I worked for OnePlus a few years ago, managing its Amazon account.

The culture leaned heavily toward 996: 9 a.m. to 9 p.m., six days a week. I was there during a particularly tumultuous period, and by that point a lot of the staffing had already been hollowed out.

That said, the OnePlus 11, 12, 13, and 15 are great phones. The 13 and 15 in particular have insane battery life. I have never managed to drain either one to zero in a single day.

As far as I know, OnePlus and Motorola are also the only major companies selling phones with silicon-carbon batteries in the United States. It is ridiculous that Samsung and Apple still have not adopted them.

One of my biggest frustrations at OnePlus was how much of the internal tooling remained in Chinese or used poor English translations. Most of the management was also based in China and often did not seem to understand the US market very well.

Probably the most ridiculous example was an internal invoice or payment-submission portal. It was awful to use, but the terminology was even stranger. A submission apparently needed to be “signed” and then “sealed.”

I never asked anyone what the original Chinese term was, but I assumed it referred to the use of a Chinese name chop or company seal.
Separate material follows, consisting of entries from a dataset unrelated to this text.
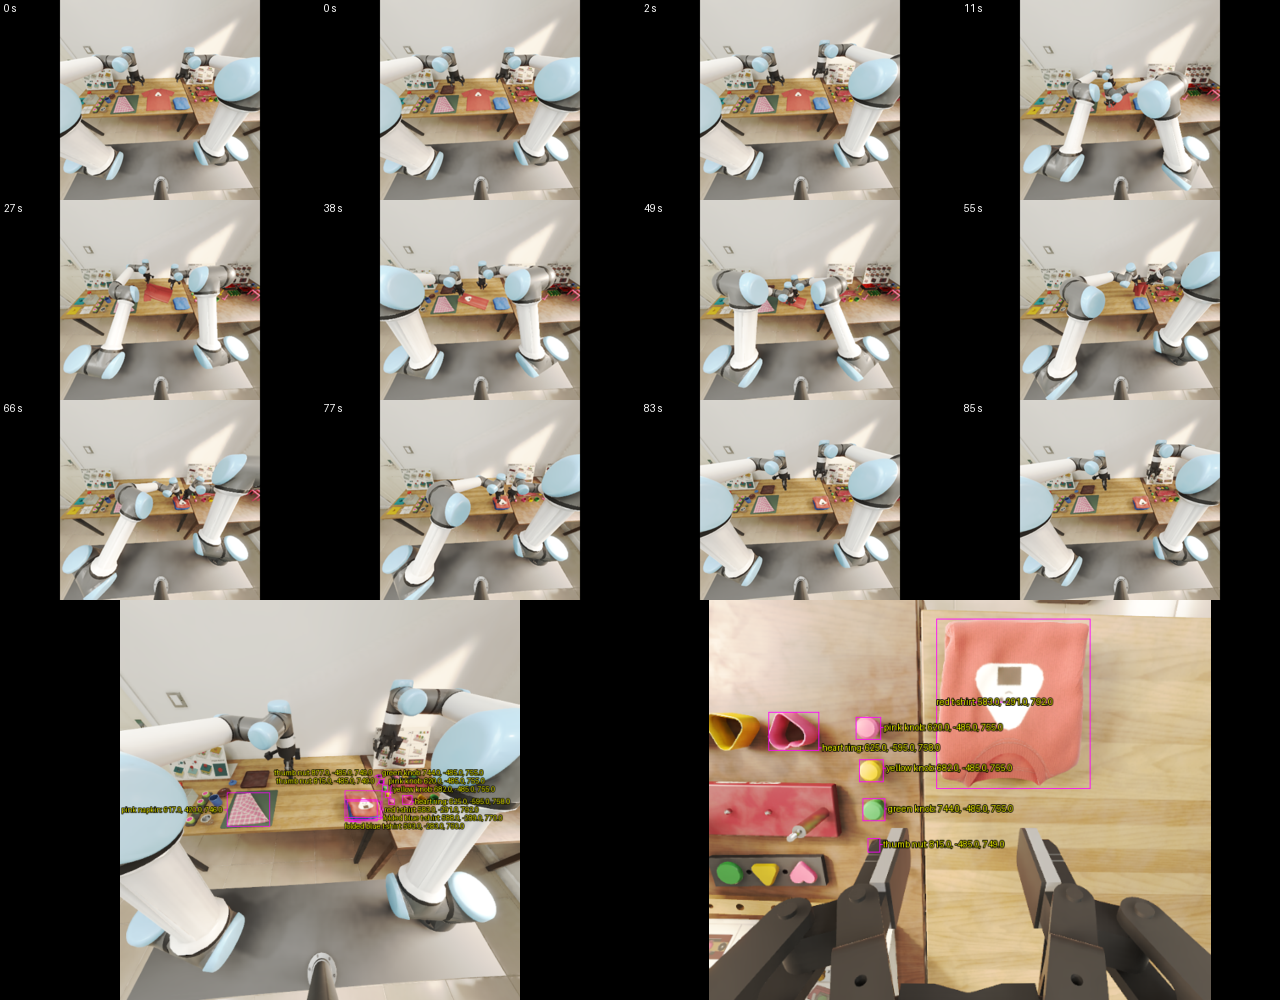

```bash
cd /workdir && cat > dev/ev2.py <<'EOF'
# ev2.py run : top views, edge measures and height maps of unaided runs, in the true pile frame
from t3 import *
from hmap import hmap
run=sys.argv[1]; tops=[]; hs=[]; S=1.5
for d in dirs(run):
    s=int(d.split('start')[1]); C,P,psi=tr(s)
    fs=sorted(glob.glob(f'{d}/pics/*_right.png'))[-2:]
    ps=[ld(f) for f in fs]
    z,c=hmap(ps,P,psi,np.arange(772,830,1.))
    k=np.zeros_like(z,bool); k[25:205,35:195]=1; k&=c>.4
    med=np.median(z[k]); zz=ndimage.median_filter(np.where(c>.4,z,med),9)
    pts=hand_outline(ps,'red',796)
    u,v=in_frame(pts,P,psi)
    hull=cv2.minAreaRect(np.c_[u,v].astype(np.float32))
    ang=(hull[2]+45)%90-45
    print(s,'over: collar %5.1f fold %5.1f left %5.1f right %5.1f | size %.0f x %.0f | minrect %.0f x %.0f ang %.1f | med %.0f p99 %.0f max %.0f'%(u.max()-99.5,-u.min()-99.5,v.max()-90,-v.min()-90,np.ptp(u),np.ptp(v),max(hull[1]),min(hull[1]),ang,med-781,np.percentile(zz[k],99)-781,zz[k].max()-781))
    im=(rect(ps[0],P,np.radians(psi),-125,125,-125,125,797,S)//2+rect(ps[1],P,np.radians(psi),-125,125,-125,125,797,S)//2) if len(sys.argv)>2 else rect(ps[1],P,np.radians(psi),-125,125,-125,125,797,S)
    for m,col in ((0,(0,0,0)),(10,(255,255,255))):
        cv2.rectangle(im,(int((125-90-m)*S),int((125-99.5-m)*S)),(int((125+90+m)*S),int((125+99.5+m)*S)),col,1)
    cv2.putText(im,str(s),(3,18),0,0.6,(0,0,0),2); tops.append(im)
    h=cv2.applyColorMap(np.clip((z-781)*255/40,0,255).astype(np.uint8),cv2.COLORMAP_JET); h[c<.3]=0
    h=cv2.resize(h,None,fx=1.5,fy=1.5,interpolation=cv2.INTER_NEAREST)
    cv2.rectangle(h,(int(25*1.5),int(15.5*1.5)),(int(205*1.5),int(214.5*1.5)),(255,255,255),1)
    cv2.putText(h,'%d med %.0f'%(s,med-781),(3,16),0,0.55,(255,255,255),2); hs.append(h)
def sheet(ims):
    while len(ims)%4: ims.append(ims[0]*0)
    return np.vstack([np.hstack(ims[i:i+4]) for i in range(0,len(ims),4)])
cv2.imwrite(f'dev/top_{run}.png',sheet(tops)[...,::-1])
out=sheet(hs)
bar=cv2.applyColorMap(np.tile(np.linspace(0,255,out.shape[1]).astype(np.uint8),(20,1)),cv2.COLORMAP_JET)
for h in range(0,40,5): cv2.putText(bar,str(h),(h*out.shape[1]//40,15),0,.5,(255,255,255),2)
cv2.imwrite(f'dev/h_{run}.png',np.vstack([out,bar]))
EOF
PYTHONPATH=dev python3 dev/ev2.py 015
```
Name chops are stone stamps bearing a person’s or company’s name that are pressed into ink and applied to documents as a form of authorization.

It was a small thing, but it captured the broader problem pretty well: internal processes designed around Chinese business practices were translated literally and then handed to US employees with very little localization.

Appreciate the insight.

I'm really quite curious about the inverse of this from the US. HNers who don't live in the US but have worked for a US company trying to do business in local markets: what weird US-centric idiosyncrasies have you seen companies and US-based leadership foisting upon local markets?

Thinking that they can fire people at will.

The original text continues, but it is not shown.